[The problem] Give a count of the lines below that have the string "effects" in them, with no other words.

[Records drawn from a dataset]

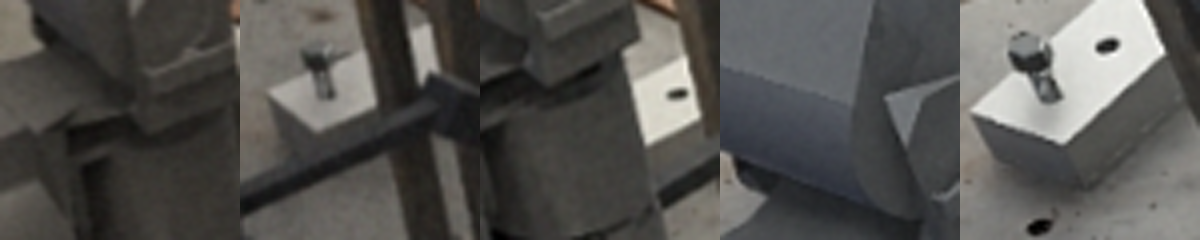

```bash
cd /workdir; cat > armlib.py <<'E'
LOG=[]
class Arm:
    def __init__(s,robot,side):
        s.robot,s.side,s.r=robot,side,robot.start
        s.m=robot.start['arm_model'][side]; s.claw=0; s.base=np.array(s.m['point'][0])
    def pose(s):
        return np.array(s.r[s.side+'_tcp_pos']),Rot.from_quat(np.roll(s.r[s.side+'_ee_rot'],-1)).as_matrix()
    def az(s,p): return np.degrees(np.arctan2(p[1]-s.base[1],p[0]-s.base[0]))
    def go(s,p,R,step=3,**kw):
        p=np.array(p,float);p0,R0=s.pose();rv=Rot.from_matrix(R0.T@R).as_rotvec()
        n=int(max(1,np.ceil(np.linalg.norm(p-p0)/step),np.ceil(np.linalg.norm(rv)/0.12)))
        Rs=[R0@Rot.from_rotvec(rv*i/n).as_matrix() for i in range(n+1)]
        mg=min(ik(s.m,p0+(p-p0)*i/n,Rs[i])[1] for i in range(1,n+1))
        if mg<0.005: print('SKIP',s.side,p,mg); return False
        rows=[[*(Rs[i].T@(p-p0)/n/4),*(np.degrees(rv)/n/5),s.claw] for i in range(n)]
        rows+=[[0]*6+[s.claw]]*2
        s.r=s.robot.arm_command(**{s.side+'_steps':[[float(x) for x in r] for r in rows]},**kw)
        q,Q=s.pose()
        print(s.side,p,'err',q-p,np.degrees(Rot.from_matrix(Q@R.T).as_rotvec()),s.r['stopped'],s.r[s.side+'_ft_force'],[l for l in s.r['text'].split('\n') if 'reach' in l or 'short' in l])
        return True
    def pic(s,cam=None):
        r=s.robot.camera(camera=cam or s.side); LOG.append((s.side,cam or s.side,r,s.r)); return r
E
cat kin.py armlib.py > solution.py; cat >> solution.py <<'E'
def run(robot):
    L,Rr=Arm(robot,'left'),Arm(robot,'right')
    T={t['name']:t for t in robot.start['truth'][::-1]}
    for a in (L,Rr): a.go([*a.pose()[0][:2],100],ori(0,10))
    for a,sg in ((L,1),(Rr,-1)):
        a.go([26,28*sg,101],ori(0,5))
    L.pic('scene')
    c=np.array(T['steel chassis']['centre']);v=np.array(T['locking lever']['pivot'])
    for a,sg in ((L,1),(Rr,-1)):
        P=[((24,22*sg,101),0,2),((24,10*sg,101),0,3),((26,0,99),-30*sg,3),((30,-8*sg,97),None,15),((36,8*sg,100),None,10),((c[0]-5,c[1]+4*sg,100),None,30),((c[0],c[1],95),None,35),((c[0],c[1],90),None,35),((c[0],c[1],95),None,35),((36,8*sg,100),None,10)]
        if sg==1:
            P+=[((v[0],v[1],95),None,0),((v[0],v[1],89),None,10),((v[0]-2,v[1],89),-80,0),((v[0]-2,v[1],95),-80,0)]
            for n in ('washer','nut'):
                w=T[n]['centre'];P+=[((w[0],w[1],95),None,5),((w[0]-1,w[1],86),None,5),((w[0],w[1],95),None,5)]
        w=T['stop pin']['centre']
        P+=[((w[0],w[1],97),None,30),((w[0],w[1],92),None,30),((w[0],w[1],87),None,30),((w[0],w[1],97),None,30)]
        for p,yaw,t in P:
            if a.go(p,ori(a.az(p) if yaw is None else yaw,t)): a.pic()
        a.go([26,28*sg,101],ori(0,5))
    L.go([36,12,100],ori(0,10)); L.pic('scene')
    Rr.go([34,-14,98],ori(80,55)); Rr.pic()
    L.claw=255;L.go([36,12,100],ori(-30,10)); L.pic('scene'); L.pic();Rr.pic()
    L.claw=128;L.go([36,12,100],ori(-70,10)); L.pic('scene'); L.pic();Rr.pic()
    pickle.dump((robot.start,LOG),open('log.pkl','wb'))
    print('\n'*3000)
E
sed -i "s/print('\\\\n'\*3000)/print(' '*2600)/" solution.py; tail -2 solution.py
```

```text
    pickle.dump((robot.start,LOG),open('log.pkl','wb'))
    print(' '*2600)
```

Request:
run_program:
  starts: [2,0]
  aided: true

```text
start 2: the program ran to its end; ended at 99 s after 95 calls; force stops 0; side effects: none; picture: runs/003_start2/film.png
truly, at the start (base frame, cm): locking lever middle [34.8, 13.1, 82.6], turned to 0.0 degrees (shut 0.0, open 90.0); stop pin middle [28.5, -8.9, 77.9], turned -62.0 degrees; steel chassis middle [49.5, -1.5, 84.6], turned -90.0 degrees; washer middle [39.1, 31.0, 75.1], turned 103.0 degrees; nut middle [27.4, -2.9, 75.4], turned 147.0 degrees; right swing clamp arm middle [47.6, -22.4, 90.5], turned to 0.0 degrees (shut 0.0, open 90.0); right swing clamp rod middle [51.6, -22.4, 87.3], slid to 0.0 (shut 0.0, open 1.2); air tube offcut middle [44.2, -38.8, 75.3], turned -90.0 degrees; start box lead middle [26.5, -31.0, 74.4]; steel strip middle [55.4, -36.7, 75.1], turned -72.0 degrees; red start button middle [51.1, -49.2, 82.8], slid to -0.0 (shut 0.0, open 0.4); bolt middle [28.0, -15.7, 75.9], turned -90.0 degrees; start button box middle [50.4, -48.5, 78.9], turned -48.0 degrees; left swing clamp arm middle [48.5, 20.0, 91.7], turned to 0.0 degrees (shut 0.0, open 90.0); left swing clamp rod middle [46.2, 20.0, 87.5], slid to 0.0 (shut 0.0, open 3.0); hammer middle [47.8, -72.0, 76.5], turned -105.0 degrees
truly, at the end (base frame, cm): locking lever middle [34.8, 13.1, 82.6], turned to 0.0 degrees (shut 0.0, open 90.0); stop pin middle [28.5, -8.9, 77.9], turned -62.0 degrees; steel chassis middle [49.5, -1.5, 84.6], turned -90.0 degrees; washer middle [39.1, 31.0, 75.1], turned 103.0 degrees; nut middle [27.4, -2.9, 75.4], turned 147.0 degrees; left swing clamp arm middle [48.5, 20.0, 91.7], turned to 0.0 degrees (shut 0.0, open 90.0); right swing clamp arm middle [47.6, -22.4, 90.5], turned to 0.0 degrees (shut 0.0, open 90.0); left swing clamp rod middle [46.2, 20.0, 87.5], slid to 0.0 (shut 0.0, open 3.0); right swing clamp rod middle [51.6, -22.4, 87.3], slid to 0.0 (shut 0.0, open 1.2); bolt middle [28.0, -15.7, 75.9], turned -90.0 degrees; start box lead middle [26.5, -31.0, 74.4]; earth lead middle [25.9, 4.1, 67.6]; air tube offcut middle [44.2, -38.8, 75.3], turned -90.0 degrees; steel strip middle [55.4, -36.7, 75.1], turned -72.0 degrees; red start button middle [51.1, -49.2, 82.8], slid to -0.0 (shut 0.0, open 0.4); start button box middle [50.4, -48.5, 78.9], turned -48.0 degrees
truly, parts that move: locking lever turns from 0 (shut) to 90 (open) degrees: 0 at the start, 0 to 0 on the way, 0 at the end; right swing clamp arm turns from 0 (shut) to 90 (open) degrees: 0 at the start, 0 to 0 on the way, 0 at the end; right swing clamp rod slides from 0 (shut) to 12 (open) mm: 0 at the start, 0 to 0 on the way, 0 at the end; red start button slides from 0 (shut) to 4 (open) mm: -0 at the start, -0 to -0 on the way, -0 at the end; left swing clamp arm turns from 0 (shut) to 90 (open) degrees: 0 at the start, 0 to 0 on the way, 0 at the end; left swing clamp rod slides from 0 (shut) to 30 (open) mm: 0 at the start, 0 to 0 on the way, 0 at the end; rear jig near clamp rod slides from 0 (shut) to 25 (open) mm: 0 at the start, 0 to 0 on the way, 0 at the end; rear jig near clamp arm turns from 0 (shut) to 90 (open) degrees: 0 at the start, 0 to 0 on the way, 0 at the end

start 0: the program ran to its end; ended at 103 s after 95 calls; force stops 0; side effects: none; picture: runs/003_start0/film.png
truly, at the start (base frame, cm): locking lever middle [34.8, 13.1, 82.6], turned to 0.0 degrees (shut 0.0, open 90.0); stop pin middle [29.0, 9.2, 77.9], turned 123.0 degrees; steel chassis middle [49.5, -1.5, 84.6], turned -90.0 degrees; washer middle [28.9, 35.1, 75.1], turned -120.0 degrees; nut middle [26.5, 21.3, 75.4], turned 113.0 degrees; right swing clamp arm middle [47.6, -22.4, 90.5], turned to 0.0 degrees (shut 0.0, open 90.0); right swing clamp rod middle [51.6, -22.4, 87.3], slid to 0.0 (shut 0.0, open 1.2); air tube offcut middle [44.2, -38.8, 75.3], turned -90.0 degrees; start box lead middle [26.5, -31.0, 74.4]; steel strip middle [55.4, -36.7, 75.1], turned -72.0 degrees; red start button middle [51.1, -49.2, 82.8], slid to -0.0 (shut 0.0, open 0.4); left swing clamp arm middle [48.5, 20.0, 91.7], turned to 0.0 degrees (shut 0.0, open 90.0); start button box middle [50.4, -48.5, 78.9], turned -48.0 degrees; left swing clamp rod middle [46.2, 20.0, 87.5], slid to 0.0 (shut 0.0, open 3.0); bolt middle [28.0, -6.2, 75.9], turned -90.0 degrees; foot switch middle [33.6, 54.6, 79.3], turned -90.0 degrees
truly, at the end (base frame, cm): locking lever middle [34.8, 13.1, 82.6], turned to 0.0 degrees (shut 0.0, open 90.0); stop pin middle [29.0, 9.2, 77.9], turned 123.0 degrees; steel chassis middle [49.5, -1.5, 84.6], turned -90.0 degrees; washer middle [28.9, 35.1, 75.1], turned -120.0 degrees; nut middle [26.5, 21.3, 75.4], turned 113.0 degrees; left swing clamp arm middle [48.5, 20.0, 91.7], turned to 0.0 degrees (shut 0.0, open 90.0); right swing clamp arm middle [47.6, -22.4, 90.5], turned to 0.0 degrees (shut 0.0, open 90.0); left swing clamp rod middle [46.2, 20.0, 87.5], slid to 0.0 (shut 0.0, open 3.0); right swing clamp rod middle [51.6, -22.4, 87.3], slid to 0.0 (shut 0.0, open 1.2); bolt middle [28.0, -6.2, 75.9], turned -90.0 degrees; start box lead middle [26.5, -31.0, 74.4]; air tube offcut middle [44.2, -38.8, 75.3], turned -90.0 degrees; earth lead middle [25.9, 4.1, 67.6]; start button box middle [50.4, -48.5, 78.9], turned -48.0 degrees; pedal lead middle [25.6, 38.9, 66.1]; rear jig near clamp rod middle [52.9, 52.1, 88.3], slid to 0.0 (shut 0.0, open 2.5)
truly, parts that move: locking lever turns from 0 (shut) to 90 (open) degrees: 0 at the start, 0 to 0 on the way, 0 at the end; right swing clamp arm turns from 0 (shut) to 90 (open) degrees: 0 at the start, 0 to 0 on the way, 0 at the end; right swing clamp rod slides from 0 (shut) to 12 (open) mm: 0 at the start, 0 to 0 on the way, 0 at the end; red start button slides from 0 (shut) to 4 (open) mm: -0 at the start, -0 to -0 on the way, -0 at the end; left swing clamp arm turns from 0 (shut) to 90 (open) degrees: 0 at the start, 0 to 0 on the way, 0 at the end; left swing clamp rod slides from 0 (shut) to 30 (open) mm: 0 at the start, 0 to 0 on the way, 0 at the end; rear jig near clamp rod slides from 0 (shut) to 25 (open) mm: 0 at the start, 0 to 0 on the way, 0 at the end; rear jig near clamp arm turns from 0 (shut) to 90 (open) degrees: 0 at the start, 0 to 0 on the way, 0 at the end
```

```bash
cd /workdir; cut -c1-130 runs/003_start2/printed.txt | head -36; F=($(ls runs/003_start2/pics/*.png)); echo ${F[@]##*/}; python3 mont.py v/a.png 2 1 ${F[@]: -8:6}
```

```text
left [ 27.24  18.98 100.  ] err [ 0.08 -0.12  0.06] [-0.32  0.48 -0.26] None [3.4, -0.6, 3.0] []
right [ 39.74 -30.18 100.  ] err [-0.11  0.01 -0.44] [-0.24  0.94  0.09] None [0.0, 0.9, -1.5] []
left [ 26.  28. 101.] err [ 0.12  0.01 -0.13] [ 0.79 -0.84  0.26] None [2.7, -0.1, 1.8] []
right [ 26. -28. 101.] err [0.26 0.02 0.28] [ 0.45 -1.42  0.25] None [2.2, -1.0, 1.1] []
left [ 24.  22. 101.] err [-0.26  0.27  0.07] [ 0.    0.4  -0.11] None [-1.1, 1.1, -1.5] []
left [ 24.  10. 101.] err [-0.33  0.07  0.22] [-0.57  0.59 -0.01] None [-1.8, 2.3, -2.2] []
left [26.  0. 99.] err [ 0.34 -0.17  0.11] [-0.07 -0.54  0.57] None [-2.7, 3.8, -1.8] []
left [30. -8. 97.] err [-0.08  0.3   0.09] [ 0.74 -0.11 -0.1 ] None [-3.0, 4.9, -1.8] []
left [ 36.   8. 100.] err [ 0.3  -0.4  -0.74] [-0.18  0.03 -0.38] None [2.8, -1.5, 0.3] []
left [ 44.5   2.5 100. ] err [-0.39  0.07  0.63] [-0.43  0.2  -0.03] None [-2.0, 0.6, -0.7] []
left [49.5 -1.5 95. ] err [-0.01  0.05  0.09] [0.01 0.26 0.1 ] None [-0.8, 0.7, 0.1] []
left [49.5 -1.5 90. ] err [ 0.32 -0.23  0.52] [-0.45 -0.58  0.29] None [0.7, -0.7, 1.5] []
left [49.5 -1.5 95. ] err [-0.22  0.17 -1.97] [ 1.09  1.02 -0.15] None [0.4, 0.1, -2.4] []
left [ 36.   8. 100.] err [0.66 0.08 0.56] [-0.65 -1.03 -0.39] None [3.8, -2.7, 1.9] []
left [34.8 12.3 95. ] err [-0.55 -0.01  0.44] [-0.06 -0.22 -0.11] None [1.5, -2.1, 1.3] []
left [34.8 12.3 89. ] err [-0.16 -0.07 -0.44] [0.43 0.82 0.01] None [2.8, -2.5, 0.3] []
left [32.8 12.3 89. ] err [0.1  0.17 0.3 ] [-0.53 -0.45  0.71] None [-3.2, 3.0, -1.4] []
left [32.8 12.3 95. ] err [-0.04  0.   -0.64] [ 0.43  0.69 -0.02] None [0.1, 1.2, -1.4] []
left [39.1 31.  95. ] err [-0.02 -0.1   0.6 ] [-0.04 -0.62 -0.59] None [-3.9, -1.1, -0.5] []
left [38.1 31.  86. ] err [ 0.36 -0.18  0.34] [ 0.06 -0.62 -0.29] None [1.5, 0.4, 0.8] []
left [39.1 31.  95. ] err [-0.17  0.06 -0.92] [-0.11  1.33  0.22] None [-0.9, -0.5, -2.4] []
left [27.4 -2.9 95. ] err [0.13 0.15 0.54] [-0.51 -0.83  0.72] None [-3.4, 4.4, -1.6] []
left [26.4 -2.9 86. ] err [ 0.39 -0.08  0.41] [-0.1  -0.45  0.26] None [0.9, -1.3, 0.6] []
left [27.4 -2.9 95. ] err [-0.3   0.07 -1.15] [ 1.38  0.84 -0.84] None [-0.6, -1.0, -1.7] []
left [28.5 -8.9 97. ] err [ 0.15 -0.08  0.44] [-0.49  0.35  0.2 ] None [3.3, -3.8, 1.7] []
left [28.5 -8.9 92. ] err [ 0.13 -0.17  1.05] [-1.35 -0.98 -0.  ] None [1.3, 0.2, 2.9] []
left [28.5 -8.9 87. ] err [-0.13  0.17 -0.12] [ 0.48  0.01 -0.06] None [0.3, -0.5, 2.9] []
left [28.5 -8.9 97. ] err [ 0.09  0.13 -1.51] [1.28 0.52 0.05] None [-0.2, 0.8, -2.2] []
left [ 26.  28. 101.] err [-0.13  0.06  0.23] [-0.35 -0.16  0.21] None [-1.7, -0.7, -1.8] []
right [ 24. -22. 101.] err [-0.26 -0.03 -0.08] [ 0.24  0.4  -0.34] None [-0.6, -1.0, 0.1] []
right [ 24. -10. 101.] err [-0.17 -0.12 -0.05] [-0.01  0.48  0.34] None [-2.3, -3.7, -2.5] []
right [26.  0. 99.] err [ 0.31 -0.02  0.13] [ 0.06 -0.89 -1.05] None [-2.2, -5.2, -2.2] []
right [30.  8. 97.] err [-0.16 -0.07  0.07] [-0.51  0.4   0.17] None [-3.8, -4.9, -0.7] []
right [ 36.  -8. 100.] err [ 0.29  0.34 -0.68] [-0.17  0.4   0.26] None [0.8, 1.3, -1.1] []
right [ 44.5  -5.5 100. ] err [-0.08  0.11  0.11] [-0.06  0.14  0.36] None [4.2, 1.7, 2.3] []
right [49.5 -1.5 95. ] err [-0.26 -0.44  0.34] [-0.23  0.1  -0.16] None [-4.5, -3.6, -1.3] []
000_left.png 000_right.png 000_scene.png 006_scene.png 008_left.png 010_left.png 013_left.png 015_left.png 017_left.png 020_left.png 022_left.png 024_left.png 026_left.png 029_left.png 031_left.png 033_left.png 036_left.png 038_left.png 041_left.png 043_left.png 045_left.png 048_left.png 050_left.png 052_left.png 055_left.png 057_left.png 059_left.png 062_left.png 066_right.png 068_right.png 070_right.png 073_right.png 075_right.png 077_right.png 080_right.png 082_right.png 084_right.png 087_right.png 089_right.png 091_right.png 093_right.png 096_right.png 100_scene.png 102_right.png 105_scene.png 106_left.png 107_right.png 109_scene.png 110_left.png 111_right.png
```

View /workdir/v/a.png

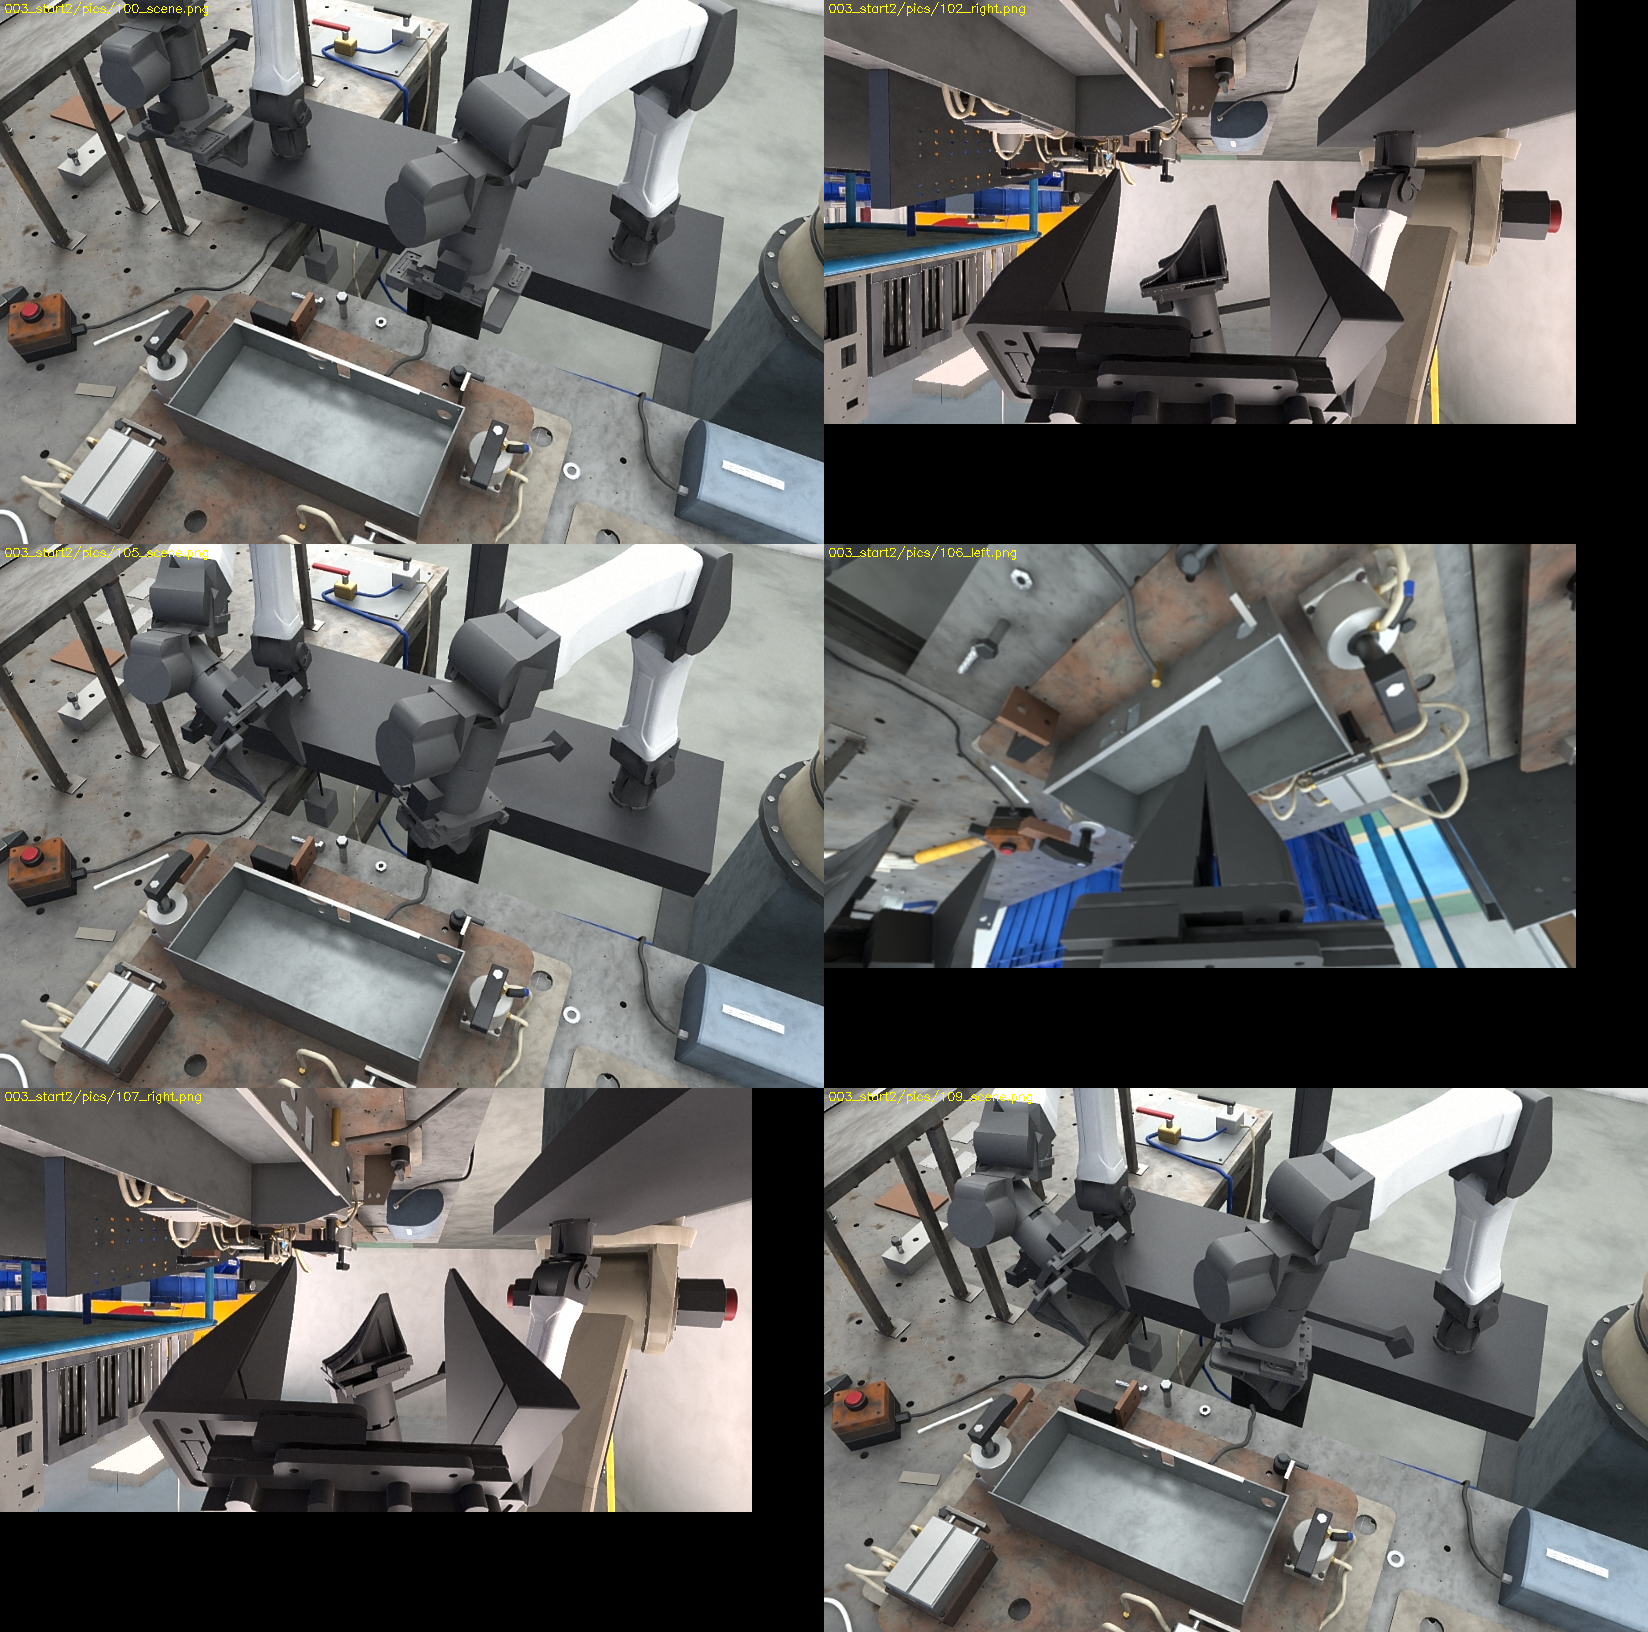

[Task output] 2